Сказали — борщ варить
Потом паруса стали ставить, я все вертелся и на берег не глядел, а когда глянул — мы уже идем, плавно, незаметно, и до берега далеко — не доплыть, особенно если в одежде. У меня мутно внутри стало, даже затошнило, как вспомнил, что я сделал. А Григорий подходит и так по-хорошему говорит: «А ты теперь поди в камбуз, борщ вари; там и дрова». И дал мне спички.
Какой такой камбуз?
Мне стыдно было спросить, что это — камбуз. Я вижу: у борта стоит будочка, а из нее труба вроде самоварной. Я вошел, там плитка маленькая. Нашел дрова и стал разводить. Раздуваю, а сам думаю: что же это я делаю? А уж знаю, что все кончено.
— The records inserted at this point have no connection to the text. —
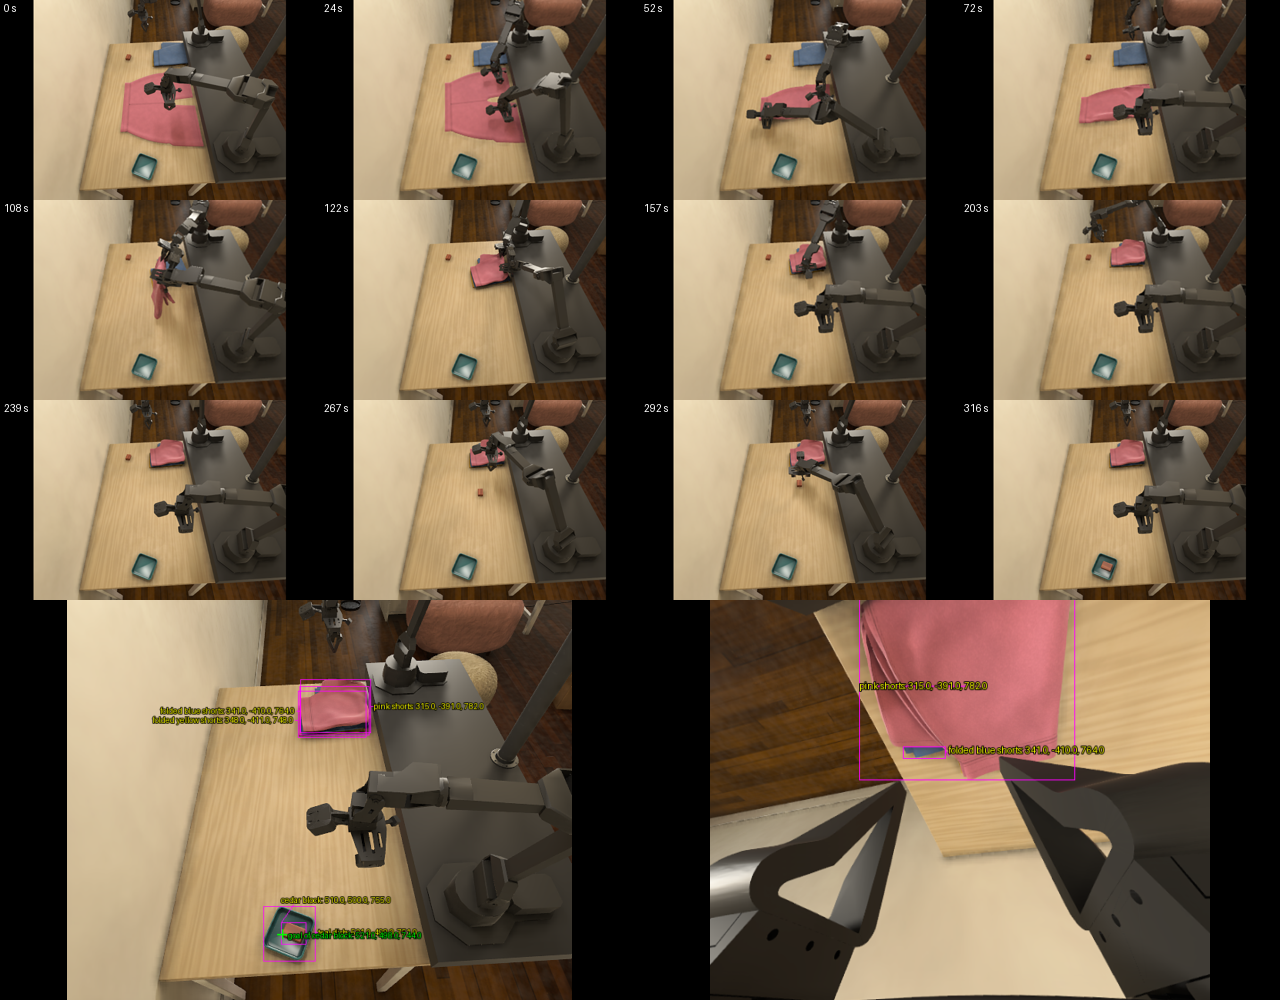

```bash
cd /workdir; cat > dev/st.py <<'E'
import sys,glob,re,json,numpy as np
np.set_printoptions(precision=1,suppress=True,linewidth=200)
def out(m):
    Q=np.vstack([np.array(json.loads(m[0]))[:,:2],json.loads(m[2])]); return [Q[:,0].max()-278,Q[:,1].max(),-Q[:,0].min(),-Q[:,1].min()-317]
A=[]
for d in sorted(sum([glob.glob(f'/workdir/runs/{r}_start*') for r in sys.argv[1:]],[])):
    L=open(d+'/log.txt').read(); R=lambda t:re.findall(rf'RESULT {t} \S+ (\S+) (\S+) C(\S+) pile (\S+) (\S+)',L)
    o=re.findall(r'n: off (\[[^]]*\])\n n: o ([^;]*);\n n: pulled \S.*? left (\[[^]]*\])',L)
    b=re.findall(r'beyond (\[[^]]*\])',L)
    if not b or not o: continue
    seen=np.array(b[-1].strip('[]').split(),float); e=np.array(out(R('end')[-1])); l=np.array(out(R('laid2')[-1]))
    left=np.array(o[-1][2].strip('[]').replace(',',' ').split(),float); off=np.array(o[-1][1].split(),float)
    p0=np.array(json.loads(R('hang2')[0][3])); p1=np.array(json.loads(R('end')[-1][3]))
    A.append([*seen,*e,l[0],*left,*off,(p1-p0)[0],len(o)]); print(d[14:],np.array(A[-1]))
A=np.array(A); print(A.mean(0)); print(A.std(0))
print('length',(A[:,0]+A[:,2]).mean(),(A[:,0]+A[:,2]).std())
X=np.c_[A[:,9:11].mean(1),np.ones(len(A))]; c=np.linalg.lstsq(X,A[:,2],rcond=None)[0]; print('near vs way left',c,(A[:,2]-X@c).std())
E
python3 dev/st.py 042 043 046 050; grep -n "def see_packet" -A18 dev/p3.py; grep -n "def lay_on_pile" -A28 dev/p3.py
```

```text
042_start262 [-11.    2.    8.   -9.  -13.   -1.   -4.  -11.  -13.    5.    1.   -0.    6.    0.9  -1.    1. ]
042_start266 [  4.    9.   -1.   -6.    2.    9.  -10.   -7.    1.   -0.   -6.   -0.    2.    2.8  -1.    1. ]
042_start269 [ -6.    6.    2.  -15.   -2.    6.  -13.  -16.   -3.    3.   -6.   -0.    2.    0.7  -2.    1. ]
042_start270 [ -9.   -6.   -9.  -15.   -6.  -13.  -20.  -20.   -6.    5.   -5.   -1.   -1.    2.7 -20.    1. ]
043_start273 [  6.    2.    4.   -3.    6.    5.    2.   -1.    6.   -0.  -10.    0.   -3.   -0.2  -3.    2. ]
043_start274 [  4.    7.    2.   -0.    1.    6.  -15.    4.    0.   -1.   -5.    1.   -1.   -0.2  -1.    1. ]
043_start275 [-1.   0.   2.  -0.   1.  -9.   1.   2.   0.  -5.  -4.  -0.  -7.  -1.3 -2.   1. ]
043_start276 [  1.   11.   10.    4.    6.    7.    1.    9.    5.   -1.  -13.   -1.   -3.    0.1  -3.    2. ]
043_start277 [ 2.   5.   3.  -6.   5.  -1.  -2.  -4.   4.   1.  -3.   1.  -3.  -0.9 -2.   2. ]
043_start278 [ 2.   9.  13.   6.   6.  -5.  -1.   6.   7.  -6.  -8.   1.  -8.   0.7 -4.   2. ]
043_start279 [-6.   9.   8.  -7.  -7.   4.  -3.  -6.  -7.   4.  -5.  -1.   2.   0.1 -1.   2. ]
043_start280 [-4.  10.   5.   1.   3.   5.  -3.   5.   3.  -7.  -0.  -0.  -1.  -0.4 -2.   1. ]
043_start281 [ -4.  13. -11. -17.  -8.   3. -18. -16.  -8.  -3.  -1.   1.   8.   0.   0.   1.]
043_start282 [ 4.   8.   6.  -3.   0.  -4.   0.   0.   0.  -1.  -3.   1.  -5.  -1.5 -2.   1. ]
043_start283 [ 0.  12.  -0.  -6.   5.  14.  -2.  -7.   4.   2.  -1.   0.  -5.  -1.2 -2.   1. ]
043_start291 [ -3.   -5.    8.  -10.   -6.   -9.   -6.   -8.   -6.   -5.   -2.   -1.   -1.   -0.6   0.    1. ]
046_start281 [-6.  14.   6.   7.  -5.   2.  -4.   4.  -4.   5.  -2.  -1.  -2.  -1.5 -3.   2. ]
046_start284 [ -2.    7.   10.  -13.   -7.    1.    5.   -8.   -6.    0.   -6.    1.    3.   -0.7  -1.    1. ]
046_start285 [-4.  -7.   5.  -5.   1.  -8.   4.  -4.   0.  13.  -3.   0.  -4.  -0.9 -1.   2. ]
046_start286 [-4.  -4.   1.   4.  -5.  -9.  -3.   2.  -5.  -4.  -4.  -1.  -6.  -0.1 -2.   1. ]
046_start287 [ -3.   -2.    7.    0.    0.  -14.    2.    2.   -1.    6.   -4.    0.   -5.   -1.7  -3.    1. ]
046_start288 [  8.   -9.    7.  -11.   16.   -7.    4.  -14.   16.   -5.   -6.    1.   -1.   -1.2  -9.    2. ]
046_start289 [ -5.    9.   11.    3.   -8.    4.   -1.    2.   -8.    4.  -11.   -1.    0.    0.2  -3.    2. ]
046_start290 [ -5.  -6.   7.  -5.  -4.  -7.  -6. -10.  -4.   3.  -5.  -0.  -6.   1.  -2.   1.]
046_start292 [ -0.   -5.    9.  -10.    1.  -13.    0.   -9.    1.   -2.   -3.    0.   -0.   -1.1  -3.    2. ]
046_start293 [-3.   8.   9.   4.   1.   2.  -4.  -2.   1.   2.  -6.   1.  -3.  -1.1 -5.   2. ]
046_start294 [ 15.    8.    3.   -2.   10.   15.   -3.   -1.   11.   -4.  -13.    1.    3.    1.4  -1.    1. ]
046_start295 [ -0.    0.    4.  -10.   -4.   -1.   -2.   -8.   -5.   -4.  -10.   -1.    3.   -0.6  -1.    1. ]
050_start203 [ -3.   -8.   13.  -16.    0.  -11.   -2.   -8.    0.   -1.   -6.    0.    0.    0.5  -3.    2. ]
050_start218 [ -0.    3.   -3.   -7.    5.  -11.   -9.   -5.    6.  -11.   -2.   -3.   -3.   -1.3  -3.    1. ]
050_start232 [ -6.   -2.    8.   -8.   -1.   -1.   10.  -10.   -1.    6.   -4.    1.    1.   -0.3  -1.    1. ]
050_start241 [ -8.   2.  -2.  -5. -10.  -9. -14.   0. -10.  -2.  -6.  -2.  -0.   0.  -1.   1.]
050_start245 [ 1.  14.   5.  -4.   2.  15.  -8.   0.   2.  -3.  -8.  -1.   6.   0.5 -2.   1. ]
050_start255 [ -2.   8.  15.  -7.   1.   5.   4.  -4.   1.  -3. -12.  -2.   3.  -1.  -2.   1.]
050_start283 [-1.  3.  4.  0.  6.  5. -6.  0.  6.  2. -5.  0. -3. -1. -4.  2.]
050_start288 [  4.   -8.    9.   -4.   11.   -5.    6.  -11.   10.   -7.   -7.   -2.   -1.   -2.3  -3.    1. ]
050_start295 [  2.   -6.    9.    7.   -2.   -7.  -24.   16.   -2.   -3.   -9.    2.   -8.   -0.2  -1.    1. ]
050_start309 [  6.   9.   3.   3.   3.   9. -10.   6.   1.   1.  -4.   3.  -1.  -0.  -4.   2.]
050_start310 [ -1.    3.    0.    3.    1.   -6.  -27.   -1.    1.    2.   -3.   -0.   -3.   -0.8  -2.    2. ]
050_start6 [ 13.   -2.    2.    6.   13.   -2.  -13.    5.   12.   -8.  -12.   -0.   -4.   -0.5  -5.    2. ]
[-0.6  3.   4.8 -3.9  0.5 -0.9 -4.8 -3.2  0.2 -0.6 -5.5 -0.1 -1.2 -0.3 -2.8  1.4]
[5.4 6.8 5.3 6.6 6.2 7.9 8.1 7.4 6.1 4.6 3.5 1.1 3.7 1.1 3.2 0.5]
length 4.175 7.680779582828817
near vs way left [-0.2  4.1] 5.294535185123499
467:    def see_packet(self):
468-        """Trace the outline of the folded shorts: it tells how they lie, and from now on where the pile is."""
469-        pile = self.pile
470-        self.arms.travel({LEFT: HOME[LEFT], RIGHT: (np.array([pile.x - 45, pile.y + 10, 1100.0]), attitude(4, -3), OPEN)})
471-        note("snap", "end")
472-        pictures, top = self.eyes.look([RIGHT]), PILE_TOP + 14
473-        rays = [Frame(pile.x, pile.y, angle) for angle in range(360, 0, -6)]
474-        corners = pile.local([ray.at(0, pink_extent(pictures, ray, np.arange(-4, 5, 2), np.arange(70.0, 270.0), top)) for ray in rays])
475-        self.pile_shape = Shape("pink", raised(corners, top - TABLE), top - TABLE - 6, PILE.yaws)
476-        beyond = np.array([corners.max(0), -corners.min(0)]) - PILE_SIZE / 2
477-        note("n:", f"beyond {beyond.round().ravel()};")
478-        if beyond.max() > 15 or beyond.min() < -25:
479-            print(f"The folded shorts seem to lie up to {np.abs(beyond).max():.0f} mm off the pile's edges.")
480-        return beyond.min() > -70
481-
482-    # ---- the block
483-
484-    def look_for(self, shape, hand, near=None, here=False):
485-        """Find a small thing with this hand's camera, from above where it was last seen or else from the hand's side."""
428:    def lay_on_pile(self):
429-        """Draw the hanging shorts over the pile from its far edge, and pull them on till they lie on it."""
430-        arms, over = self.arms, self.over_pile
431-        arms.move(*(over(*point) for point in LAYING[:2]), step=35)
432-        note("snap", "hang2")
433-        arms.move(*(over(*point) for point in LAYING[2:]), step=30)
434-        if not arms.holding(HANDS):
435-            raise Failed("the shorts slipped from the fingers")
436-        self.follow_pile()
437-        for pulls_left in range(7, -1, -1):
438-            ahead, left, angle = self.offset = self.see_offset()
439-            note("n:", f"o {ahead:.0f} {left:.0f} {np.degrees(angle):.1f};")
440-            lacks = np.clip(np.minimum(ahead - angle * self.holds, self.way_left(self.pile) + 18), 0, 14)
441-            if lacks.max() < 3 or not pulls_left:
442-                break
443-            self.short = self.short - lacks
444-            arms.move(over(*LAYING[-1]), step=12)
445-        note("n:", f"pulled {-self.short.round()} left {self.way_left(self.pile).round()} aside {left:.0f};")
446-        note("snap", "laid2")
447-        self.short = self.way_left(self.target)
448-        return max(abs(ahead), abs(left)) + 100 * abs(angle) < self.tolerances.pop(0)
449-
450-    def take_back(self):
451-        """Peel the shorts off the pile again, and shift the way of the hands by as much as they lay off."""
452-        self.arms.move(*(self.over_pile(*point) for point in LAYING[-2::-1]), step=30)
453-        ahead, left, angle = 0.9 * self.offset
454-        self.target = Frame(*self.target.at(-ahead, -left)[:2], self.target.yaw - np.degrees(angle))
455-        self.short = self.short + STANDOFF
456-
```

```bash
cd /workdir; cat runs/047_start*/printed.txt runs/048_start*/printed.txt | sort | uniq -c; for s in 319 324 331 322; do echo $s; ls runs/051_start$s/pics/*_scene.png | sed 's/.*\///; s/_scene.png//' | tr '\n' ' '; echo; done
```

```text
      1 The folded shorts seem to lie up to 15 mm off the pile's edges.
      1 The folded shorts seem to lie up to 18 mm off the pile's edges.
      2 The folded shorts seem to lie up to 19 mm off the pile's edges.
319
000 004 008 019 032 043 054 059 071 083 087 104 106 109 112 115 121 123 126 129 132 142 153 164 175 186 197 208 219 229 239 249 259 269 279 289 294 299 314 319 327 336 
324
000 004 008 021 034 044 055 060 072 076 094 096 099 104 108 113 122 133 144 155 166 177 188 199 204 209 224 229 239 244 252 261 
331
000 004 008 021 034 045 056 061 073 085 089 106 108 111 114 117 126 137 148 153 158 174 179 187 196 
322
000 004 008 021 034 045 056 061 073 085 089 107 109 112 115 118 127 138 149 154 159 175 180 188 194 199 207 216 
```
И стало страшно.
Ничего уж не поделаешь…
Ничего, думаю, надо пока что борщ варить. Григорий заходил от плиты закуривать и говорил, когда что не так. И все приговаривает: «Да ты не бойся, чего ты трусишь? Борщ хороший выйдет». А я совсем не от борща. Стало качать. Я выглянул из камбуза — уж одно море кругом. Дубок наш прилег на один борт и так и пишет вперед. Я увидал, что теперь ничего не поделаешь. Мне стало совсем все равно, и вдруг я успокоился.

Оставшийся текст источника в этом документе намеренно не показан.